THE STORY OF KING EDMUND THE JUST
EYES AND ICE
I've dreamed the same dream as long as I can remember. It's always long, always bright with foggy colors, and always dancing somewhere between a vision and a nightmare. In my life I'd seen a thousand strange and terrible things. I've traveled into the deepest corners of the Western Wood, where the fungi on the trees sparkle in the darkness, their glittering lights stretching up on the trunks hundreds of feet high, like the glowing windows of some thriving city. I've been tied and beaten in the freezing caves of the Barbaric Giants, my mouth gagged with a bloody rag and my nose filled with the reeking stench of the bodies of their latest meals strewn around me. I've visited the prayer gardens of the unicorns, the bowels of a Telmarine ship, and the courtyards of the Archenland palace.
And yet, of none of these things, both wonderful and horrid, do I dream. My polite kisses with beautiful duchesses, nor the look in my enemies' eyes before I ran them through with my blade… my sleeping mind remains unmoved.

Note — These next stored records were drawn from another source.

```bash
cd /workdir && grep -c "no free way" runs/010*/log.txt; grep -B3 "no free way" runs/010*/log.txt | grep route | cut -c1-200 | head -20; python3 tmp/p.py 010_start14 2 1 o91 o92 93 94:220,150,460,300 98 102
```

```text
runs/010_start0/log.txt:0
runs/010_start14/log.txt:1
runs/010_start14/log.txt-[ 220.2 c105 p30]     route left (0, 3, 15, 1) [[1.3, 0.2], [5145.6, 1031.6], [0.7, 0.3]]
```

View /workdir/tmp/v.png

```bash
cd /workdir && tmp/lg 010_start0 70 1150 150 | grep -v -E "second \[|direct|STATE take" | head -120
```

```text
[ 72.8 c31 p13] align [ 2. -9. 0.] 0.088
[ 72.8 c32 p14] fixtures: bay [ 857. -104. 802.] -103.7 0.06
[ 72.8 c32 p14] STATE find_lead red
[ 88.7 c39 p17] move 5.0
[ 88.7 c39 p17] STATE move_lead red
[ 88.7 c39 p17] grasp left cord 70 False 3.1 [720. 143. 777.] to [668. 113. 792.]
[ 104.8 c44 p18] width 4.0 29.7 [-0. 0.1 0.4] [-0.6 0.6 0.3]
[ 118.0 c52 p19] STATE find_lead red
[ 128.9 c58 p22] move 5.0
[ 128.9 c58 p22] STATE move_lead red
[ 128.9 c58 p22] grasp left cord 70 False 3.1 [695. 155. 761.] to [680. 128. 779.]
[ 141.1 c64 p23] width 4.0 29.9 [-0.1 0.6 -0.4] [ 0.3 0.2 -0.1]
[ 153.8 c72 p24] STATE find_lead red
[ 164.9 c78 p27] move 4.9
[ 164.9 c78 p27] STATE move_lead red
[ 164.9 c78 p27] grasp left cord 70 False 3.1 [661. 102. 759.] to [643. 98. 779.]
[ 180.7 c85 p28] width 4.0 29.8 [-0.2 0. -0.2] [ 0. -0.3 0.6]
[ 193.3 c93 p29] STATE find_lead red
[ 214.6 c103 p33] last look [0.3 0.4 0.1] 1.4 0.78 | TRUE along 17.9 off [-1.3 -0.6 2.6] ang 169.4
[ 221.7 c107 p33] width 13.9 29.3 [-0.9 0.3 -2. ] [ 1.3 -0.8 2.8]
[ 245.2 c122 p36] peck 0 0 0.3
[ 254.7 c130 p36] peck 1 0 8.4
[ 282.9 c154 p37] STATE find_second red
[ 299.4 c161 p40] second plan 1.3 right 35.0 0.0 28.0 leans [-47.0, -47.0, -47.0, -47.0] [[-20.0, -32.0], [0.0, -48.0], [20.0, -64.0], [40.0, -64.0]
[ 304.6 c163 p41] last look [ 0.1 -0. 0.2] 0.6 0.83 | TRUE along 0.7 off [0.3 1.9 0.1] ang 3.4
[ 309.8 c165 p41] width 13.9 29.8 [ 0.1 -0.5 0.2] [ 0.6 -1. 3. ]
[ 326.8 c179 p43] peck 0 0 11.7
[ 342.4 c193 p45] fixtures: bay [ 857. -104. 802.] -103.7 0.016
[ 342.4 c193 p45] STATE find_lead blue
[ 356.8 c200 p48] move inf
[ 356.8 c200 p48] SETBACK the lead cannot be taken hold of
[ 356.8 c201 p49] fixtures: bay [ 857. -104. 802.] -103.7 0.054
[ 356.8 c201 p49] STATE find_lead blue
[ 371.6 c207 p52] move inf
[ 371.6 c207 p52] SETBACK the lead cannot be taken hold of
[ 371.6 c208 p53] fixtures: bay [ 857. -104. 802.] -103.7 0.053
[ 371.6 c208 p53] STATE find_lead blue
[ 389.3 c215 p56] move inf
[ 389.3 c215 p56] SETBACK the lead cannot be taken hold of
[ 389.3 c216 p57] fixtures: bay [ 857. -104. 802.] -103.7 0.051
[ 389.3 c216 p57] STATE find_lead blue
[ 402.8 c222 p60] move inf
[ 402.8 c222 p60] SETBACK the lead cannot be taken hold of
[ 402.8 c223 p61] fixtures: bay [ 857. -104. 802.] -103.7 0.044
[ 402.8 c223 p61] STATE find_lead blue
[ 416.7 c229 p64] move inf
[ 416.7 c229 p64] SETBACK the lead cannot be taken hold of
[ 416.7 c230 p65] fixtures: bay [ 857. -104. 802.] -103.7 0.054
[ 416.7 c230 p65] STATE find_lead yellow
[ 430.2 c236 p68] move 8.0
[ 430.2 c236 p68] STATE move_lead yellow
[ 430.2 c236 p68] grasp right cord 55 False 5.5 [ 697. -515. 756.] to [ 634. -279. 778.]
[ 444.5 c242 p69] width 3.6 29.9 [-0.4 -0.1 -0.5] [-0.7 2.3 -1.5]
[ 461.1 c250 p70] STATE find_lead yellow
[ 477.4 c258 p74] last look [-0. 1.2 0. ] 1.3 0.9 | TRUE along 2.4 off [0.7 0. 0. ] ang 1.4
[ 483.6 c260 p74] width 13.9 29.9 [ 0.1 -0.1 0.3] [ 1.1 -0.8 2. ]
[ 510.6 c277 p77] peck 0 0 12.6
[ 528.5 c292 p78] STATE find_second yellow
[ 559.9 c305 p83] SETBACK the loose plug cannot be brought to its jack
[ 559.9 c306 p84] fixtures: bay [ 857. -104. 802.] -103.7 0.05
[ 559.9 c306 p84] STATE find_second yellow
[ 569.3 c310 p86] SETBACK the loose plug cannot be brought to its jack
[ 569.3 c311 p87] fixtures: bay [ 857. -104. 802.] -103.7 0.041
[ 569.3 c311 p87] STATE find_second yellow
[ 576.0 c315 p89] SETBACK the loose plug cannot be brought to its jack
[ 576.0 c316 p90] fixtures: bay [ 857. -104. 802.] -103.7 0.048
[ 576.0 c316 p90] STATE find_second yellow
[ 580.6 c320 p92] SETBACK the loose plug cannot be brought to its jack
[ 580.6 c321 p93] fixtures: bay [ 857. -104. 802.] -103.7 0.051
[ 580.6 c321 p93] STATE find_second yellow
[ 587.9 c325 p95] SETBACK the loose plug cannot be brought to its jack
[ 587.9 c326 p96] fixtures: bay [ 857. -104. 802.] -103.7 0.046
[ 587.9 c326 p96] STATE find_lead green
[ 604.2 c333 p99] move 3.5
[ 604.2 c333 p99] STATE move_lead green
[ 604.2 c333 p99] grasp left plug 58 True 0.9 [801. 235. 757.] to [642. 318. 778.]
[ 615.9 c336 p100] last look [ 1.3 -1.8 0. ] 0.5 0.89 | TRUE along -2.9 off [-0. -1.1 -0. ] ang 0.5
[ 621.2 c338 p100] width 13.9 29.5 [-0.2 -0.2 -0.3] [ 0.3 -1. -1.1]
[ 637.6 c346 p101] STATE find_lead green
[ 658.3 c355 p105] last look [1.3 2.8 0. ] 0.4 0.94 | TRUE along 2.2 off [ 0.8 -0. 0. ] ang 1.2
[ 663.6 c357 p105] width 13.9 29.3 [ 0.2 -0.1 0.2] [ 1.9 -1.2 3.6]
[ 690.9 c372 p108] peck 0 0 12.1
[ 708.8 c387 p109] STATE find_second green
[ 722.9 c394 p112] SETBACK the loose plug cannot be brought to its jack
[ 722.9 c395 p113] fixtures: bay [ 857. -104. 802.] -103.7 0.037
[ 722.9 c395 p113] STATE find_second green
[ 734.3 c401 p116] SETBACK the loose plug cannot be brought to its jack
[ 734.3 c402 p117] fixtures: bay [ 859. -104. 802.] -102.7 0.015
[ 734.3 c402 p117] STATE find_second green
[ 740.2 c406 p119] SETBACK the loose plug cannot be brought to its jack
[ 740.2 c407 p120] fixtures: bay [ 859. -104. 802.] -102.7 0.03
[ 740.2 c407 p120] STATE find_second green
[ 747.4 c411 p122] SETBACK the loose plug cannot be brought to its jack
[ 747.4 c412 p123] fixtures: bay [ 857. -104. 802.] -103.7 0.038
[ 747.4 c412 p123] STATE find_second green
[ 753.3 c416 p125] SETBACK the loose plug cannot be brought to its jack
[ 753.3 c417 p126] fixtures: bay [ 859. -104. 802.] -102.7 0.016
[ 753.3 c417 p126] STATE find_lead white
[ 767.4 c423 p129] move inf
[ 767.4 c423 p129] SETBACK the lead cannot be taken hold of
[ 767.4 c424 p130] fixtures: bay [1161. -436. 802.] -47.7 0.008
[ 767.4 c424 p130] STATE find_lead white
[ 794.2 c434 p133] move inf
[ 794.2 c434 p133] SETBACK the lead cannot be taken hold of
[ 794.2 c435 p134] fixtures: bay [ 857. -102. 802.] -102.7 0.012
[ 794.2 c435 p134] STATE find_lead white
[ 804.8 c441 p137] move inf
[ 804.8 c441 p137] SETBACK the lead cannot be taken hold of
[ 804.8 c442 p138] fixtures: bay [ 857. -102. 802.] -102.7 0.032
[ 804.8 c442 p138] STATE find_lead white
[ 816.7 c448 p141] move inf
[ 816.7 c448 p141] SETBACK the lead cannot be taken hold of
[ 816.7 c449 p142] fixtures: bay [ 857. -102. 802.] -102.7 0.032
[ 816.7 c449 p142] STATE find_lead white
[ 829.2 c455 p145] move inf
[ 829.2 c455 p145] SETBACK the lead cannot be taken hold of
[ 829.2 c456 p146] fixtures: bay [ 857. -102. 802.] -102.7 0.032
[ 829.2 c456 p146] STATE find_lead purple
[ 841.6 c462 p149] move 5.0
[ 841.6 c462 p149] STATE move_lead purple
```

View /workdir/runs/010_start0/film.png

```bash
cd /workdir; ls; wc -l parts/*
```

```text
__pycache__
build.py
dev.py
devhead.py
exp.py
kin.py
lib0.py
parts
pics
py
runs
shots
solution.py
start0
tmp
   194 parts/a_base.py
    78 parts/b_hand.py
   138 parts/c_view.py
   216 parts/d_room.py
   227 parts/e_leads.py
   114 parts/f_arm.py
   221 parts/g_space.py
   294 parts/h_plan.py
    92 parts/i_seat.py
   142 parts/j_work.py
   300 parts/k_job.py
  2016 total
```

It always begins with an explosion. An earth-shaking, bone-shattering burst of sound and light, and the feel of my brother's arms wrapped tightly around me. I don't see his face, but I'm sure it's him. He holds me for a while as glass and ice fall in deadly splinters around us. The sound is still ringing in my ears when all else fades, and nothing remains but a pair of deep brown eyes. They resemble Lucy's, but they're older, sadder, more filled with loving worry. I wish I knew whose they were. They fill up my entire dream for some time, until I see a distant figure in some type of uniform trying to burst through cracked glass. I can't see him very well through the smoke and glass, but his build reminds me of Peter. I keep trying to reach him, but soon I slip off an invisible cliff and fall with a silent scream into the blackness. I can hear my older siblings calling after me, but their voices become muffled as I land into a massive pile of fur coats. I have only one second to breathe a sigh of relief before I am swallowed whole, and begin to drown inside the fur. No one can hear me, as my mouth becomes filled with fur and snow, until an icy but welcome hand pulls me out. I can't see a face, only blinding sunlight bouncing off the snow and a voice as sweet as candy, as her icy breath tingles against my neck. I feel my insides stir, and my stomach growl painfully for more but soon I'm plunged into darkness again.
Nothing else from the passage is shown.